Per la mia esperienza, posso affermare che i docenti, che hanno compreso questi aspetti e che hanno poi approfondito la natura e la funzione dello strumento di rilevazione, hanno cambiato il loro modo di considerare le prove Invalsi. Le “affrontano” con molta più tranquillità, consapevoli del fatto che, generalmente, i risultati rifletteranno la situazione della classe così com’è. Gli alunni che già mostrano elevate competenze disciplinari, otterranno risultati molto buoni o eccellenti; coloro che le esprimono a livello medio, faranno la prova a livello medio. Chi, per vari motivi, ha delle difficoltà, avrà di certo dei risultati conseguenti (rispetto ai quali il docente, soprattutto se si tratta di alunni di scuola primaria, dovrà fare grande attenzione nella “gestione” dei risultati, come avrò occasione di scrivere in un prossimo articolo). Quando poi collegheranno i risultati alla situazione di contesto (è questo il senso della rilevazione dei dati di contesto richiesti dall’Invalsi, altro che “invasione della sfera privata”!), gli stessi acquisteranno maggiore significato. Per l’insegnante tutto ciò rappresenterà solo un ulteriore strumento di conoscenza della sua classe, un ulteriore elemento utile per la valutazione che è, e rimane, una sua specifica competenza professionale.

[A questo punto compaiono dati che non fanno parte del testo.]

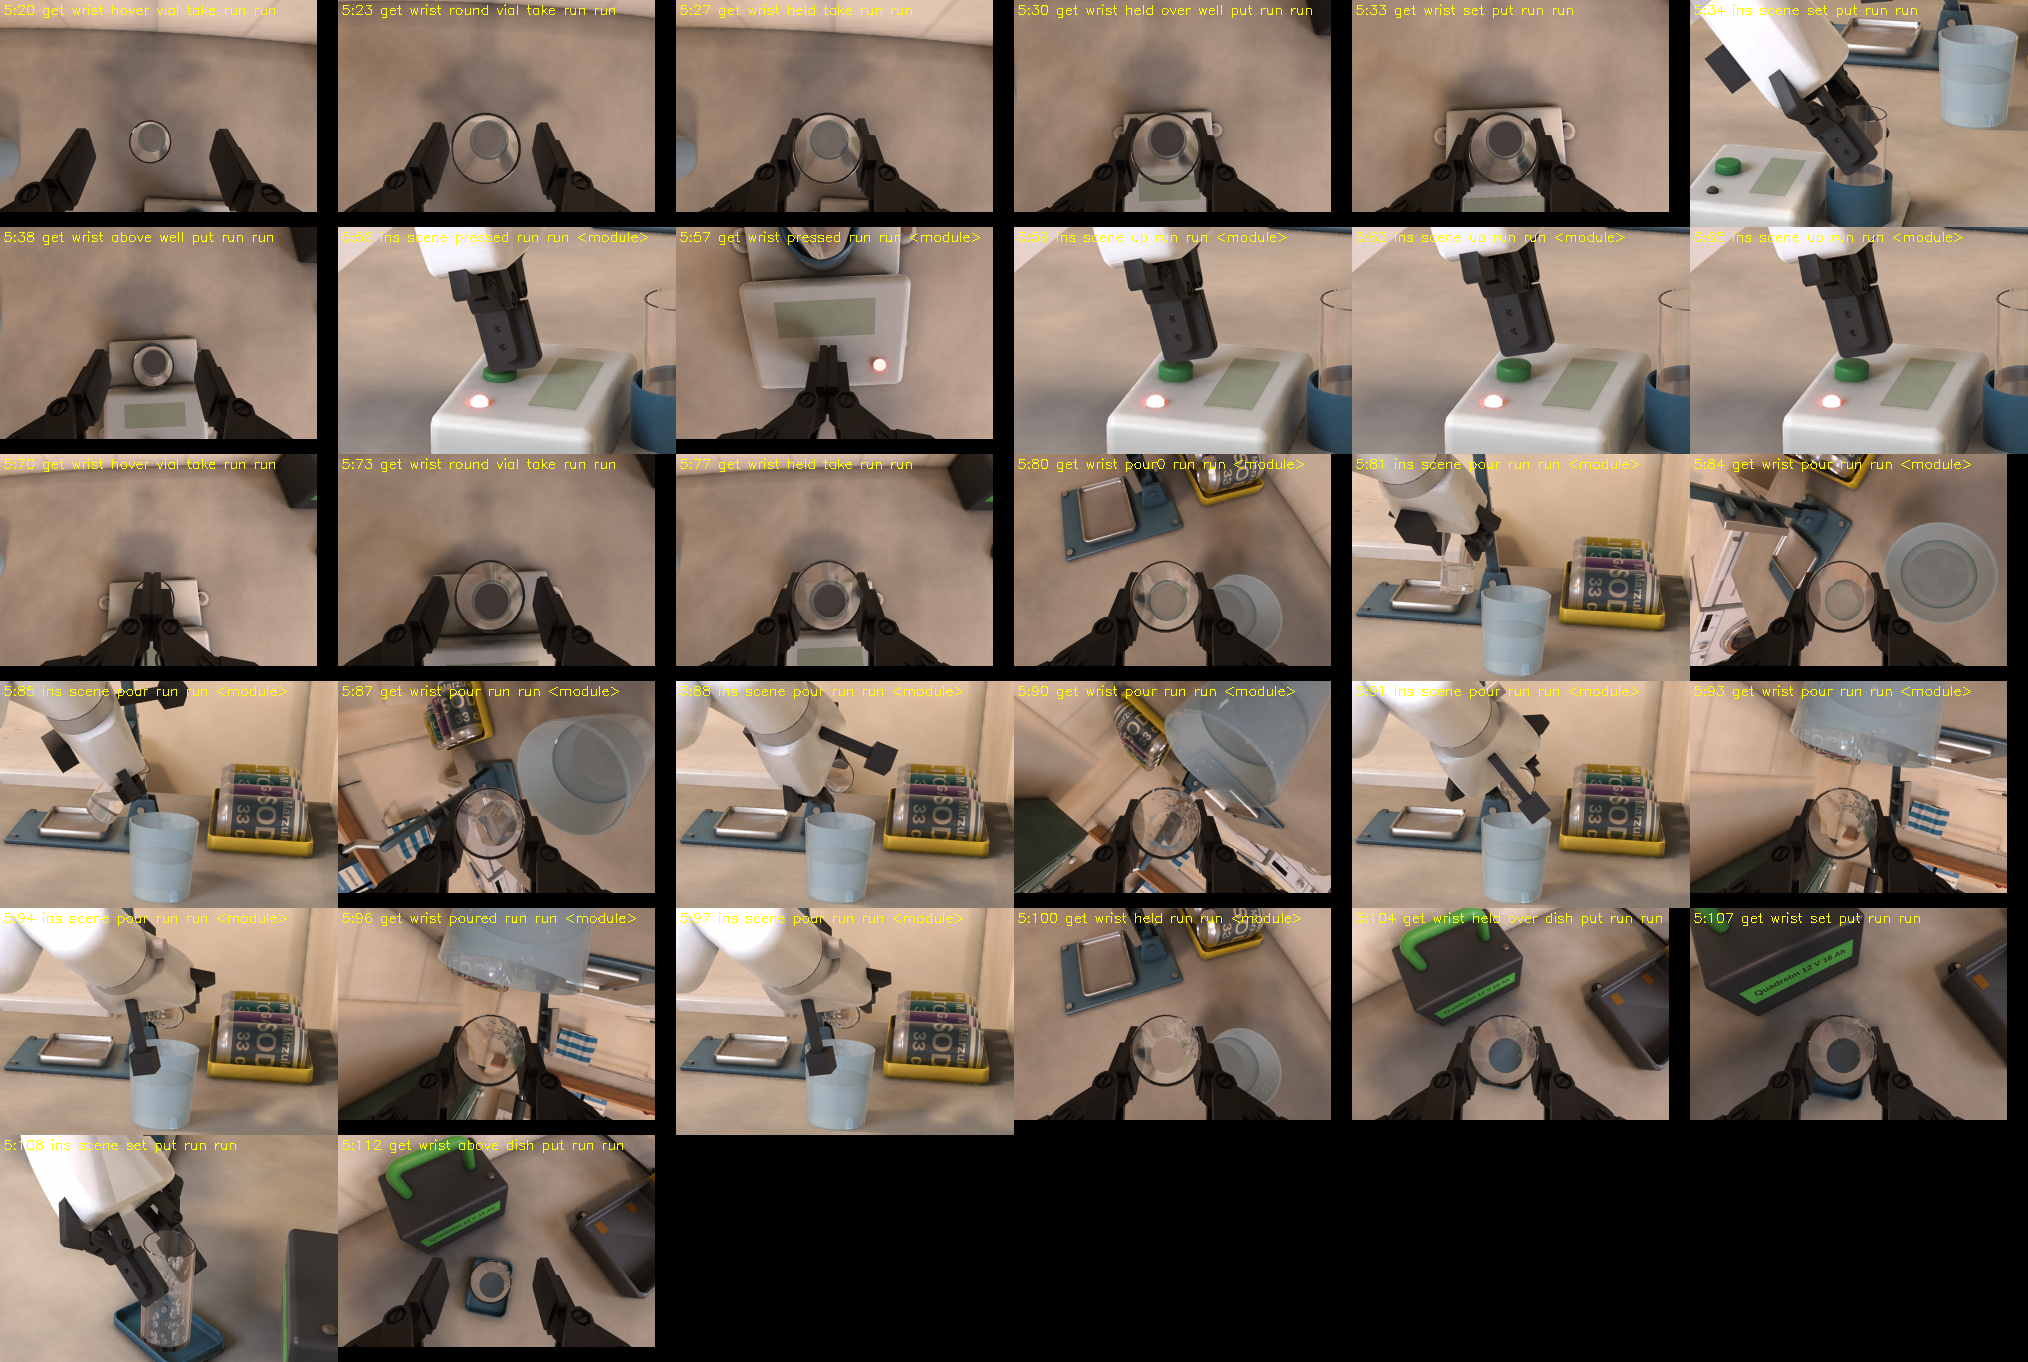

Dunque, chi conosce realmente le prove Invalsi, a mio avviso, non solo non le eviterà, ma non avrà problemi a utilizzarle nell’attività quotidiana, non tanto nella loro forma (un eccessivo uso dei test rimanda a una forma di addestramento del tutto inutile e vuota), ma soprattutto come strumento dal quale ricavare esempi di quesiti finalizzati allo sviluppo delle competenze disciplinari.

E il giorno della prova ufficiale non sarà altro che un giorno di probabile conferma di quanto l’insegnante aveva già compreso durante la normale attività didattica.

(1) Mi ritrovo in pieno nelle parole di Daniela Notarbartolo che riporta l’esperienza di mutamento della considerazione riguardo alle prove Invalsi da parte di docenti che hanno partecipato ad alcuni incontri di formazione da lei coordinati: “Abbiamo assistito alla ‘solita’ parabola, solita per chi ha svolto analoghe operazioni in altre parti d’Italia: i partecipanti passano (condizioni di ingresso) dal giudizio negativo, non di rado per scarse conoscenze se non per partito preso, allo stupore per la qualità e la quantità dei dati, all’intuizione della opportunità di riflettere criticamente e con profitto non solo sui dati ma sul fare scuola, fino al capovolgimento dei giudizi con cui sono entrati […]”. D. Notarbartolo, SCUOLA/ Presidi, Invalsi, trasparenza: qual è il filo rosso che li unisce?
(2) Vedi l’articolo di Stefano Stefanel, “Caccia” all’Invalsi.
(3) Rapporto Nazionale Pisa 2009, Invalsi, p.35.
(4) Si vedano i “Quadri di Riferimento” scaricabili dal sito Invalsi
(5) Sull’argomento si veda il “Rapporto tecnico sulle caratteristiche delle prove Invalsi 2011” scaricabile dal sito Invalsi.